L’opérateur indépendant local Ammat Global Resources vise une croissance de 70 % de sa production sur ses champs de Loango et de Zatchi, où la remise en service de puits et la modernisation des plateformes ont déjà permis d’augmenter la production de 75 %. Perenco poursuit sa progression régulière, avec une augmentation d’environ 6 000 barils par jour grâce à son programme de forage 2025-2026.

Après avoir acquis en 2025 une participation de 85 % dans les actifs de Nkossa et Nsoko II, Trident Energy se concentre sur la prolongation de la durée de vie des gisements grâce à des travaux d’optimisation et de réaménagement sous-marins.

Si le pétrole reste le pilier des revenus, le gaz s’impose rapidement comme le segment connaissant la plus forte croissance au Congo. Le projet Congo LNG d’Eni a livré sa première cargaison issue de la phase 2 en février 2026, après la mise en service de l’unité FLNG de Nguya en décembre 2025. Avec l’unité Tango FLNG, la capacité est passée de 0,6 mtpa à 3 mtpa. Trident Energy a également proposé un projet FLNG visant à renforcer encore la capacité du marché gazier national. Ce projet devrait fonctionner comme une infrastructure partagée, permettant à plusieurs opérateurs de traiter le gaz provenant de leurs gisements respectifs. Cela crée un débouché pour le gaz associé qui, sans cela, risquerait d’être perdu, contribuant ainsi aux objectifs plus larges de diversification du pays.

Le contenu local redéfinit les conditions d’investissement

Au-delà de la politique en amont, le ministre Onanga a fait du contenu local un pilier central du cadre d’investissement du Congo, ainsi qu’un facteur déterminant de la manière dont les capitaux sont structurés et déployés.

Les décrets n° 2019-342, 343, 344 et 345 fixent des exigences en matière de sous-traitance, de localisation de la main-d’œuvre et d’engagements de formation, ce qui se traduit par une évolution progressive de la manière dont les projets sont structurés et les partenariats formés. Les opérateurs sont de plus en plus évalués non seulement sur leurs performances techniques, mais aussi sur la création de valeur dans le pays, notamment à travers des partenariats avec des entreprises locales et le développement des compétences.

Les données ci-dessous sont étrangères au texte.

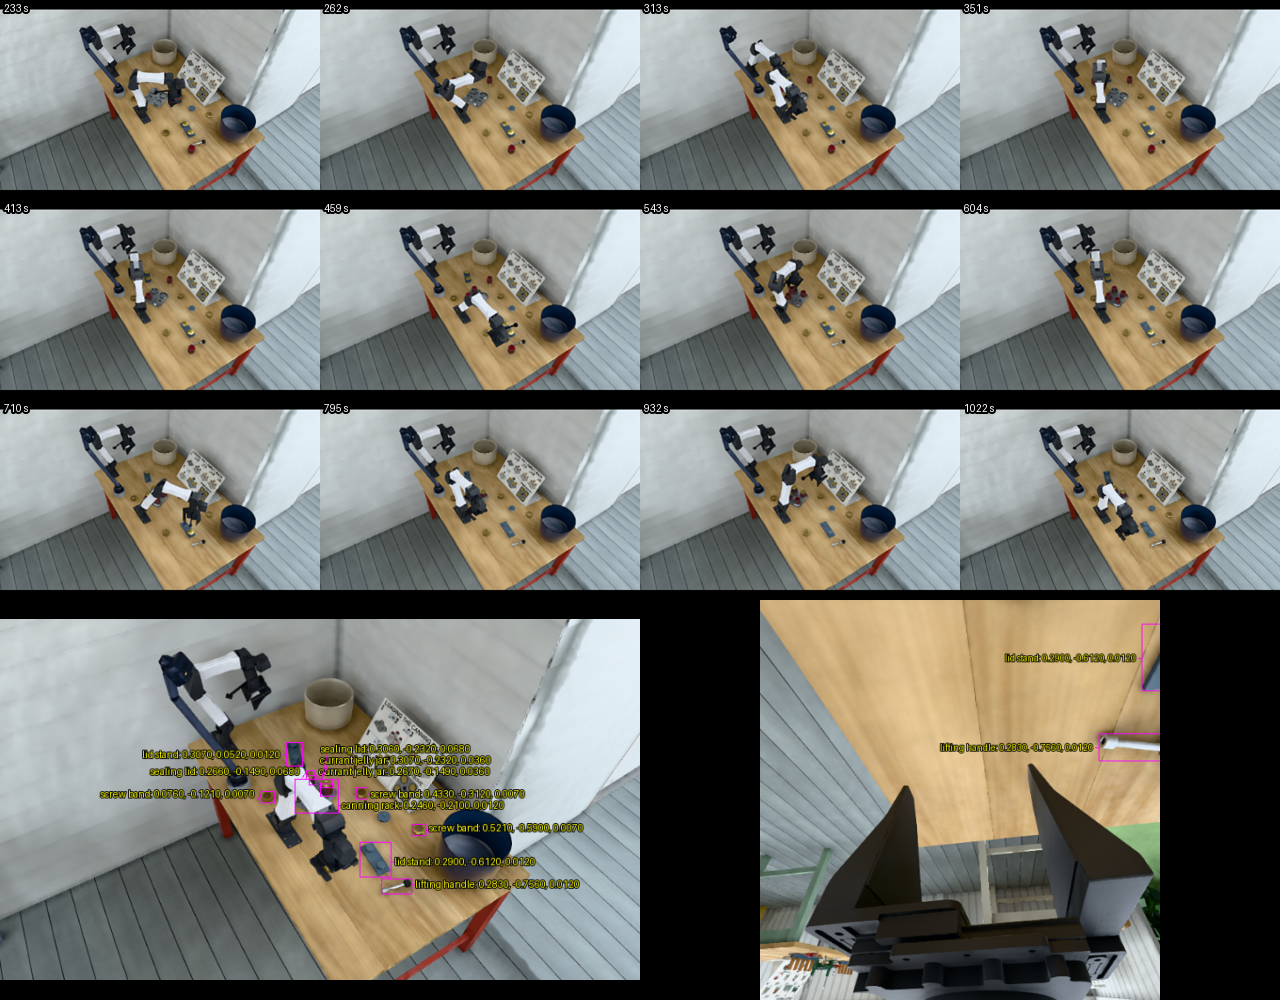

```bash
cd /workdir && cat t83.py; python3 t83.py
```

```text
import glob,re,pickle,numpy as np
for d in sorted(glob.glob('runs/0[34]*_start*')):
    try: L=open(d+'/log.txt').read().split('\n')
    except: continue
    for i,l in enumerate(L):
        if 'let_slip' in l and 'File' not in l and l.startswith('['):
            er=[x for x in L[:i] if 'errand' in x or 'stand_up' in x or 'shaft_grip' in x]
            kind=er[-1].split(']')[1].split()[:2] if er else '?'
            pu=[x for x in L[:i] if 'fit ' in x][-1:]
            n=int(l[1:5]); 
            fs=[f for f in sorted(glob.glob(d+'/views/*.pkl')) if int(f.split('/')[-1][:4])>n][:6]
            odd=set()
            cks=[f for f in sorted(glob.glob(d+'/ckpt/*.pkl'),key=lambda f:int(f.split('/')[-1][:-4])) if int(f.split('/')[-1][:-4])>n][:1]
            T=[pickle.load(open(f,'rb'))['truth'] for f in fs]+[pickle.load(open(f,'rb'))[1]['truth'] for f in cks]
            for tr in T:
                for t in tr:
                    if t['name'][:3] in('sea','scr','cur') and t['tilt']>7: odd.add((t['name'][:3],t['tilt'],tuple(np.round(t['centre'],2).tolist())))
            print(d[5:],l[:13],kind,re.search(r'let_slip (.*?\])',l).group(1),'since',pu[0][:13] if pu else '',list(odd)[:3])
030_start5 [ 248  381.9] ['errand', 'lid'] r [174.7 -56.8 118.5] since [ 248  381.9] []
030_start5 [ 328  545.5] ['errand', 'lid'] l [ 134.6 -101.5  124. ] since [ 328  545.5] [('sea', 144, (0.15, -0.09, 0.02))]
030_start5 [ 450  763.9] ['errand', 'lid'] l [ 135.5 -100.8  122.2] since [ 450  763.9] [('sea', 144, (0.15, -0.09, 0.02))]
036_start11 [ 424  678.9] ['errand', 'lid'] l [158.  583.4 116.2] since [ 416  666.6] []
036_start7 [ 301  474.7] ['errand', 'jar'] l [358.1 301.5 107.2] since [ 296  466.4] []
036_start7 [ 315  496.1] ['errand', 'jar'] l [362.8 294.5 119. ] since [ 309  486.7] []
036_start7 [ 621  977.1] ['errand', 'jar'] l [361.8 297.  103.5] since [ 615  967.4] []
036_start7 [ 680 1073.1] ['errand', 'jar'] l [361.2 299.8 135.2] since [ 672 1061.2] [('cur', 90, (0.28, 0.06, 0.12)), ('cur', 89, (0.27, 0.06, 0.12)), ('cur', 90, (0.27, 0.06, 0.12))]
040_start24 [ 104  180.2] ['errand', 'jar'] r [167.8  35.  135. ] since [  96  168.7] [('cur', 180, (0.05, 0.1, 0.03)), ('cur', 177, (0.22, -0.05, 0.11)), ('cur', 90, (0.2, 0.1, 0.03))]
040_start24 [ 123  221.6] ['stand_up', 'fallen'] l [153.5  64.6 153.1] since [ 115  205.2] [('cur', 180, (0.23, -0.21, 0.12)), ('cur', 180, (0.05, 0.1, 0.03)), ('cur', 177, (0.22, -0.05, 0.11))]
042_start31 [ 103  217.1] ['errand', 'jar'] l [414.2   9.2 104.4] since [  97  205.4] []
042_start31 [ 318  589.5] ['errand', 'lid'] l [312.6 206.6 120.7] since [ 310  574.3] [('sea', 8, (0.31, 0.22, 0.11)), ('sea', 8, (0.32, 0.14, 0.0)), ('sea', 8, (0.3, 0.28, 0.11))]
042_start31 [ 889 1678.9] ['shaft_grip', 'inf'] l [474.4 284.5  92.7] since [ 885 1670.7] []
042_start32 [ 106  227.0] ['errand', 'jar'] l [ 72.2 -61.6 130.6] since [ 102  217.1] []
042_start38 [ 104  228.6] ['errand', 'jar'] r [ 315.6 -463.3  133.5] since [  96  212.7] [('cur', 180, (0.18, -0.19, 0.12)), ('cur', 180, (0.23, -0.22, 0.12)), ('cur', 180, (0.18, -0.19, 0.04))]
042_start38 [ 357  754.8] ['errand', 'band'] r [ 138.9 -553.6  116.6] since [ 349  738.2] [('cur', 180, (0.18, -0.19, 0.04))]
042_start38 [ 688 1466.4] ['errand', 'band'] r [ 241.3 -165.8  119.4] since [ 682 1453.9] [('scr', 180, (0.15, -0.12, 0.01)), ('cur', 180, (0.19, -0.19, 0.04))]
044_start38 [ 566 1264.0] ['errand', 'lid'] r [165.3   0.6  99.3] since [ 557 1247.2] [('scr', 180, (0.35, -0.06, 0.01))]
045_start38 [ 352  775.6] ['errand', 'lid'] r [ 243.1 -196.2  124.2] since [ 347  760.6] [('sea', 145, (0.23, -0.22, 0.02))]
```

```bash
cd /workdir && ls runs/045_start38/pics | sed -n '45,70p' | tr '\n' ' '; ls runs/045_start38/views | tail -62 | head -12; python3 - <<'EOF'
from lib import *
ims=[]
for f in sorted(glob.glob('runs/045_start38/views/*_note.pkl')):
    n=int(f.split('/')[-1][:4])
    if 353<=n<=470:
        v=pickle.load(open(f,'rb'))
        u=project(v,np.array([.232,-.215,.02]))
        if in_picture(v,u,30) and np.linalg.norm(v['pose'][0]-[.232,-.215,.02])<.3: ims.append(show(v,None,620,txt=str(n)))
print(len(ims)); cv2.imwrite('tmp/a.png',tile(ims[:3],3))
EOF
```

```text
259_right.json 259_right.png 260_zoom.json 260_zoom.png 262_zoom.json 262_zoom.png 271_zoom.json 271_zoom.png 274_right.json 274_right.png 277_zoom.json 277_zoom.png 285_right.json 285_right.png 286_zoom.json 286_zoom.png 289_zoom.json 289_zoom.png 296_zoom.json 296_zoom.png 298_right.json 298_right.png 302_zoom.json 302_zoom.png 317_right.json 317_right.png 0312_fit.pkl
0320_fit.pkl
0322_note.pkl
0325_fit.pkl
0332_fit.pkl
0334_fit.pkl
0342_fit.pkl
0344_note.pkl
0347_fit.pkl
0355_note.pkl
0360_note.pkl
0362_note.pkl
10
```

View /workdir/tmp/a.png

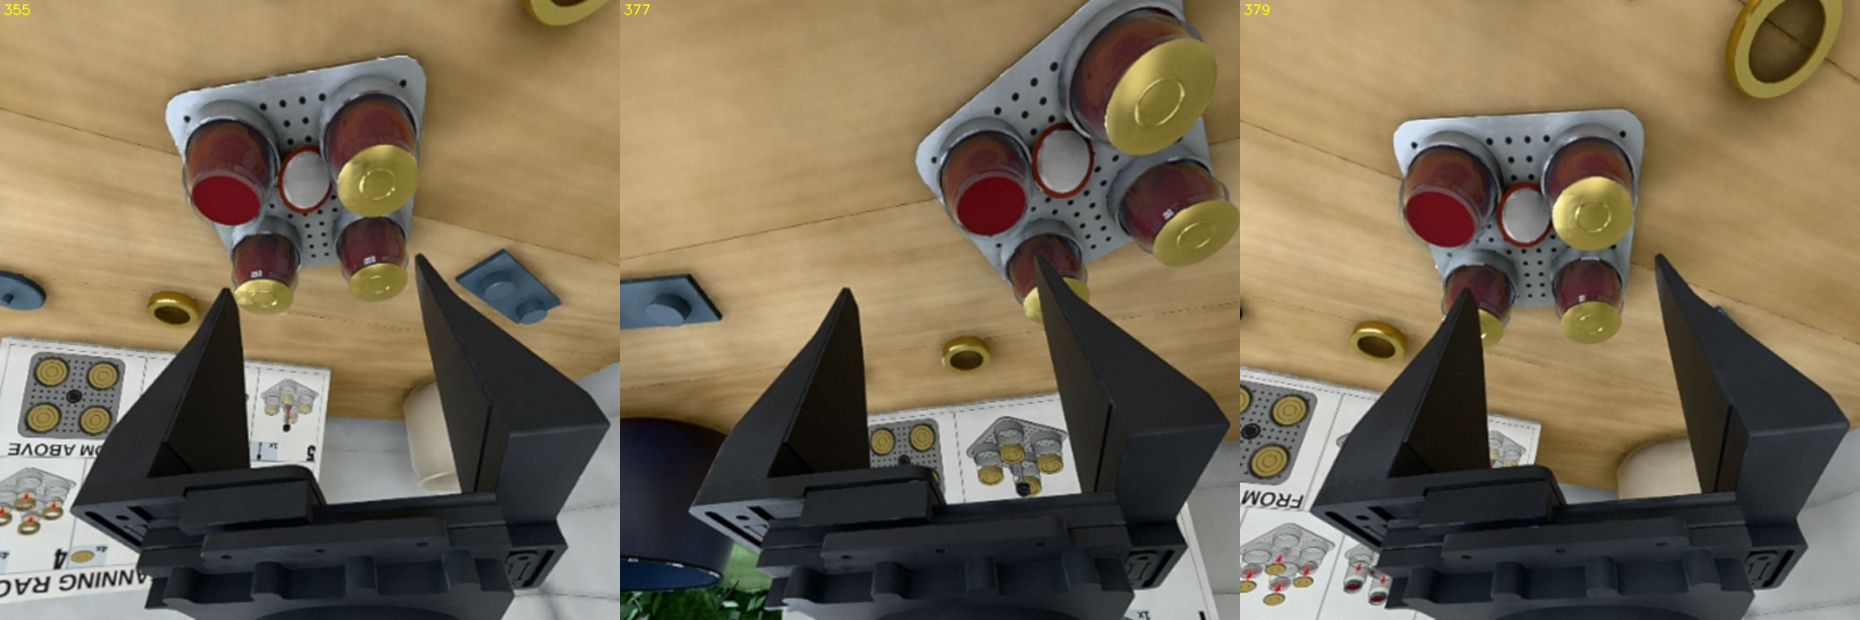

La logistique, la maintenance et d’autres domaines de services sont de plus en plus confiés à des prestataires nationaux.

Lors du CEIF 2027 – qui se tiendra du 1er au 3 juin à Brazzaville – l’attention se portera sur les avancées en cours et sur les investisseurs bien placés pour participer à ce pipeline de projets. Le secteur énergétique congolais ne se définit plus uniquement par son potentiel : les projets avancent, les capitaux sont engagés et la politique commence à s’aligner sur l’activité sur le terrain.

Alors que la République du Congo passe des réserves aux recettes, le message adressé aux investisseurs est clair : il s’agit d’une réalité en cours, et non d’une opportunité future.